ODR is structured for investor-vs-intermediary disputes. Intermediary-vs-intermediary disputes (e.g. broker vs depository over off-market transfer reversal) typically go through exchange / depository internal mechanisms, not ODR.

Cut-off for ODR-eligible disputes: from the date of the dispute / cause of action. Industry-typical limitation period: 3 years from cause of action (per the Limitation Act 1963, as applied to arbitration). Older disputes may be time-barred.

If IGRC has already issued an order and the period for appeal has lapsed, ODR may decline to re-adjudicate (res judicata).

  • ODR Institutions report case statistics to SEBI quarterly
  • SEBI publishes consolidated ODR statistics in its Annual Report
  • Pendency, average disposal time, satisfaction surveys
  • Periodic audit of ODR Institution functioning by SEBI
  • [gotcha] Conciliation participation is mandatory in good faith. A broker that submits boilerplate denial and skips conciliation sessions may face adverse inferences at arbitration. Compliance Officer should attend personally for material disputes.

  • [industry practice] Most large brokers maintain an “ODR docket” tracking pending conciliations and arbitrations, with hearing dates, exposure amount, settlement-authority limits.

  • [risk trade-off] Settling at conciliation is typically cheaper than fighting through arbitration. Broker fees at arbitration are 3–5x conciliation fees. Plus exposure to monetary award + 90-day Section 34 challenge cost. Settle if liability is clear.

  • [cost optimization] Pre-conciliation negotiation directly with investor (informal call between Compliance Officer and investor) often resolves disputes before formal conciliation triggers. ODR Institution can record such early settlements without proceeding to formal conciliation hearings.

  • [gotcha] Document everything. ODR awards turn heavily on documentary evidence — KYC trail, contract notes, audio recordings, surveillance alerts. Brokers who haven’t kept proper records lose disputes they would otherwise win.

  • [gotcha] Section 34 challenge to ODR award has 90-day window; filing in High Court costs significant legal fees (Rs 5–20 lakh for material disputes). Most brokers don’t challenge unless the dispute is large (above Rs 50 lakh) or contains substantive jurisdictional error.

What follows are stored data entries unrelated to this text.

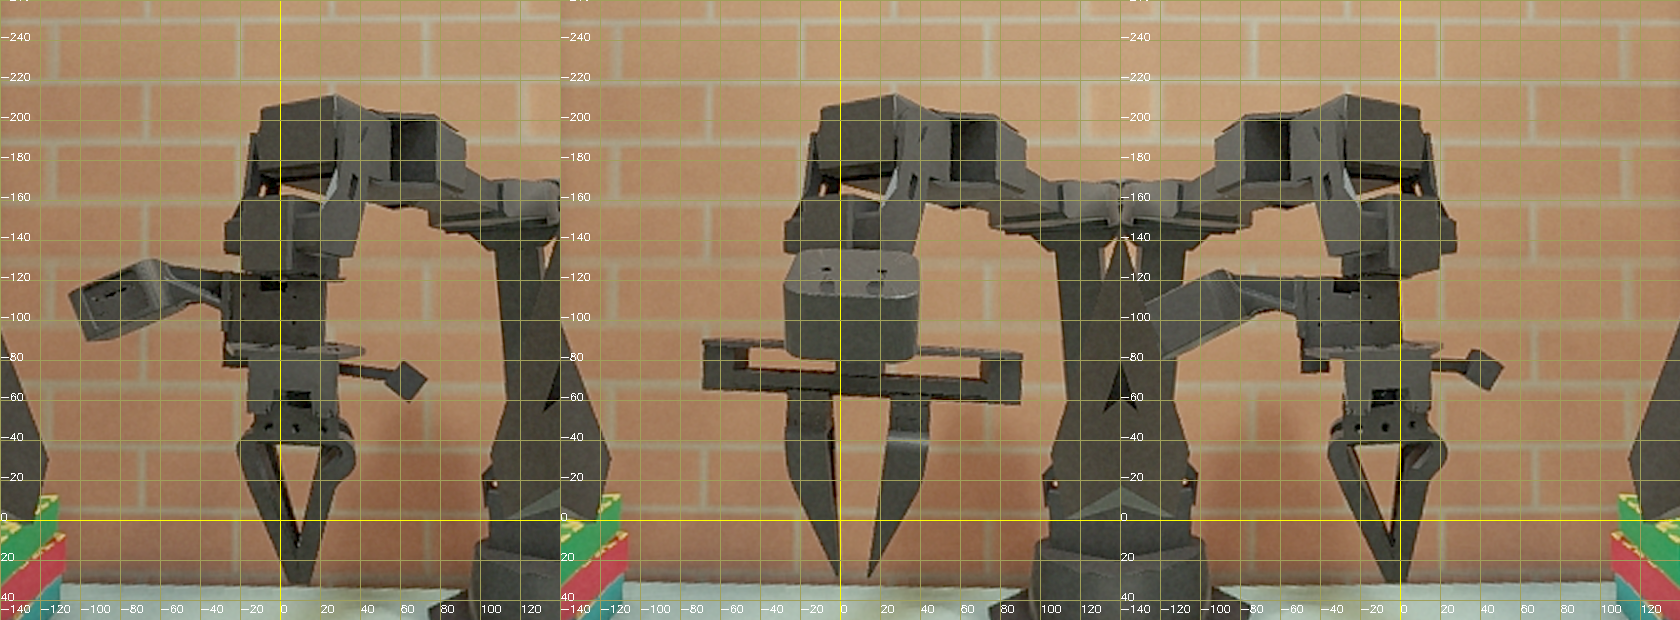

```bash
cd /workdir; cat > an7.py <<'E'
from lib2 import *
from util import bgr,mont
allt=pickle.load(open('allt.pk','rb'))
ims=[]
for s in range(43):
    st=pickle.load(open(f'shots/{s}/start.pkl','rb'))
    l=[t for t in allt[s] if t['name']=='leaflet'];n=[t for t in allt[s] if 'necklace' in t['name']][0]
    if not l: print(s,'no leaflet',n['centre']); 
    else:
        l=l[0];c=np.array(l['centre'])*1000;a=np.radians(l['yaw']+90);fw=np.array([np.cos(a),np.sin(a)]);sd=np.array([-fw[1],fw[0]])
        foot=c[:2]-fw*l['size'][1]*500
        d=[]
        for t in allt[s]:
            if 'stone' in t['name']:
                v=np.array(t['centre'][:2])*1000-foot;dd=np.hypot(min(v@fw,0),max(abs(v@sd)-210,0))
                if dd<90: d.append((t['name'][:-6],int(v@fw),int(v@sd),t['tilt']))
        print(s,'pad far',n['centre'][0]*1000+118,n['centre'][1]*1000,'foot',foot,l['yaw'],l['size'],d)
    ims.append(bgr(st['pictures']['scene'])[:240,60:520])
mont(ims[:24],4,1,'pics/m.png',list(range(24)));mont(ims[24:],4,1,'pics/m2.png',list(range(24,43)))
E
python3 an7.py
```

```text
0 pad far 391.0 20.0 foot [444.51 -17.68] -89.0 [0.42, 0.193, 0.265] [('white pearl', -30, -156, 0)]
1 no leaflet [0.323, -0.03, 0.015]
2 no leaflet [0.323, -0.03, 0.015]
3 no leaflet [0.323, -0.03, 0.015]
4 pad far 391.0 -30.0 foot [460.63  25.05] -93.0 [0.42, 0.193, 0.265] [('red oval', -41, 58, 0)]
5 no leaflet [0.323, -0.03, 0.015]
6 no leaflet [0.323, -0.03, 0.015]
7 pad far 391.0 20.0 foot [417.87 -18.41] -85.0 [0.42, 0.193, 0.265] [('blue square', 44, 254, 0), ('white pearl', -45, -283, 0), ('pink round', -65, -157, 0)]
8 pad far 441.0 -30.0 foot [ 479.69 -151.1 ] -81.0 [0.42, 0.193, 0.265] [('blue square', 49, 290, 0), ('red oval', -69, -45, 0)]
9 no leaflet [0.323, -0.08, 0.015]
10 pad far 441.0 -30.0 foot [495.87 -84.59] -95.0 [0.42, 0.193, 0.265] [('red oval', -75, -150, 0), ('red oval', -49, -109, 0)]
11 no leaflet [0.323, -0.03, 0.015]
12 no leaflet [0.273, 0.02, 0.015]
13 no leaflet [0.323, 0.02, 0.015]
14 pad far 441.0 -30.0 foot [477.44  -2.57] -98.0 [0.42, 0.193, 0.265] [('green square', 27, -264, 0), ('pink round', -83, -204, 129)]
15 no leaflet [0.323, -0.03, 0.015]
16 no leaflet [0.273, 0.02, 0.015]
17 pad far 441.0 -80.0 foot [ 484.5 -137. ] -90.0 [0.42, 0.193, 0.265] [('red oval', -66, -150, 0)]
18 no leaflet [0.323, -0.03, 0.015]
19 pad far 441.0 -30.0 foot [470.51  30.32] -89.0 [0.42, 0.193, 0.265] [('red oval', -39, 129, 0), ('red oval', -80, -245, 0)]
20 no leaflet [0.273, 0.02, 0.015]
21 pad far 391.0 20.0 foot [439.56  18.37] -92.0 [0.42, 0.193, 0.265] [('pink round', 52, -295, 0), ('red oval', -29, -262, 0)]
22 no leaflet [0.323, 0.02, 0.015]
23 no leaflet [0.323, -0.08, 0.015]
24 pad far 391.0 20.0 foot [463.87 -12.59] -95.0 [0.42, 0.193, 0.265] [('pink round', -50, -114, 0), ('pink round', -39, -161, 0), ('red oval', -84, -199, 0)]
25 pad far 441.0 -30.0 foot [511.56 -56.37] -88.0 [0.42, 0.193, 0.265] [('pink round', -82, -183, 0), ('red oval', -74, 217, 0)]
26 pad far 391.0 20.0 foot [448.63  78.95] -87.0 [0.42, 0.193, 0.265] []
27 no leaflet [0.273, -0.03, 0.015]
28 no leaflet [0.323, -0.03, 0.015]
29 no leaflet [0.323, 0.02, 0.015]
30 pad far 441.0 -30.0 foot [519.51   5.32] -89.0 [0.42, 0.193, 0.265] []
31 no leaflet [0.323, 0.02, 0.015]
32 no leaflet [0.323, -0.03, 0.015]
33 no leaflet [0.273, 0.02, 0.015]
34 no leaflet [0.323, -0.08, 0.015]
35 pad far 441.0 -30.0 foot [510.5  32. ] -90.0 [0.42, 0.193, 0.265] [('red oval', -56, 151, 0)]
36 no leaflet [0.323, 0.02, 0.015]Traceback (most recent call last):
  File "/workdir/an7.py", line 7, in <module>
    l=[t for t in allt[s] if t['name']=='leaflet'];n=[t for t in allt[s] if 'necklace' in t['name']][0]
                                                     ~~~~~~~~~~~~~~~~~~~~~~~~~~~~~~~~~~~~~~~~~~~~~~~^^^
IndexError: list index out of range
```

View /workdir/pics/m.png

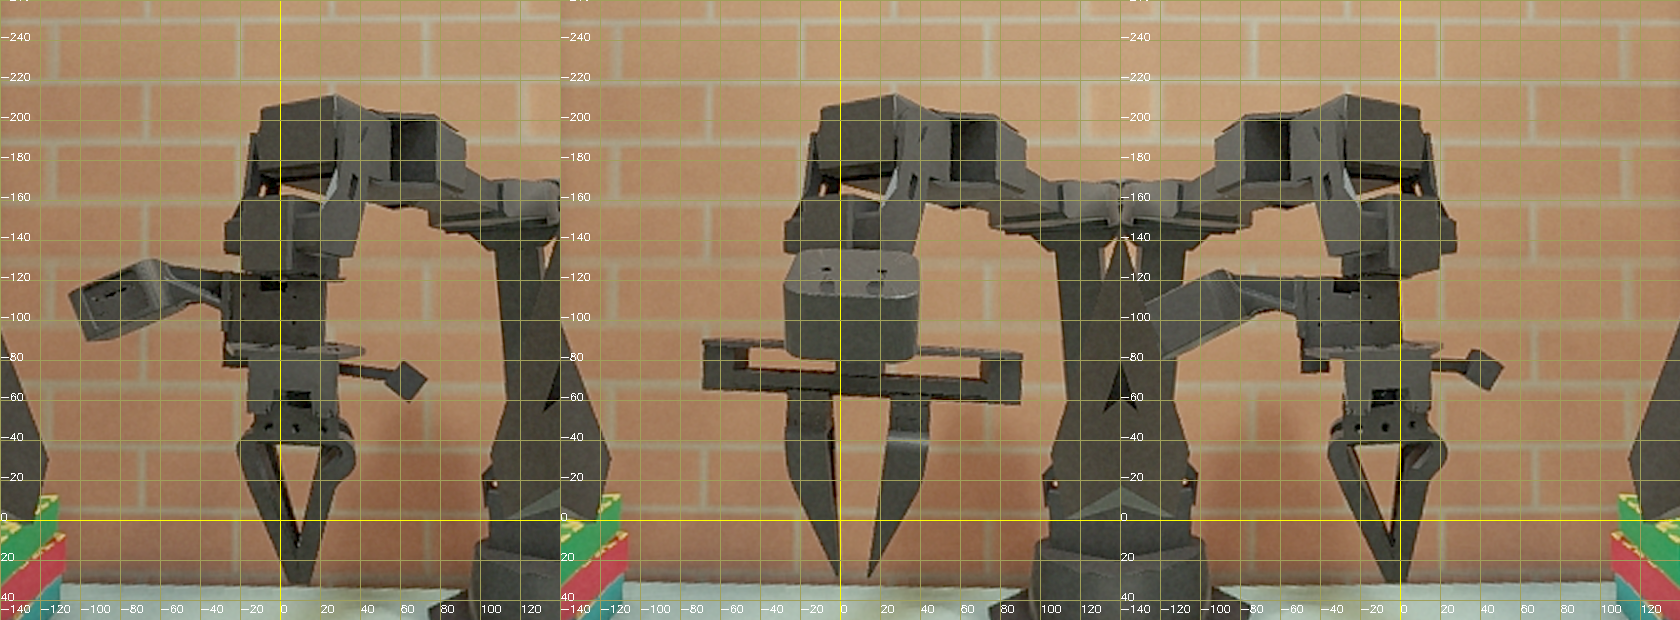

  • [industry practice] Mid-large brokers retain panel counsel for ODR matters — typically a senior advocate plus 1–2 instructing solicitors. Smaller brokers handle in-house Compliance Officer + occasional external counsel.

  • [gotcha] ODR award includes interest from date of dispute; if dispute is two years old by the time of award, interest can be material. Negotiate settlement amounts to include interest exposure.

  • [industry practice] SEBI publishes ODR Institution performance — average time-to-resolve, settlement rates. Brokers can choose which institution to enrol with (within SEBI-approved panel). Industry-typical: brokers enrol with institutions that have lower delay and higher settlement rates.

  • [gotcha] ODR Nodal Officer change must be promptly updated on the portal; missing a notification because the previous Nodal Officer left and the inbox isn’t monitored has happened.

  • PMLA / STR — ODR proceedings may surface suspicious-transaction facts triggering an STR to FIU-IND. Compliance Officer must coordinate.
  • Income-tax — Settlement amounts may have TDS implications under Section 194 / 195. Tax-team review of settlements > Rs 1 lakh is industry-typical.
  • Stamp duty — Settlement agreements may attract stamp duty under State Stamp Acts. Some states exempt SEBI-ODR settlements; verify with State Stamp Office.
  • GST — Brokerage refunds may attract GST adjustment under CGST Section 34 (credit note). Tax compliance team coordinates.
  • Civil court — Investor (or broker) can challenge ODR award in High Court under Section 34. ODR award is otherwise enforceable as a decree under Section 36 of the Arbitration Act.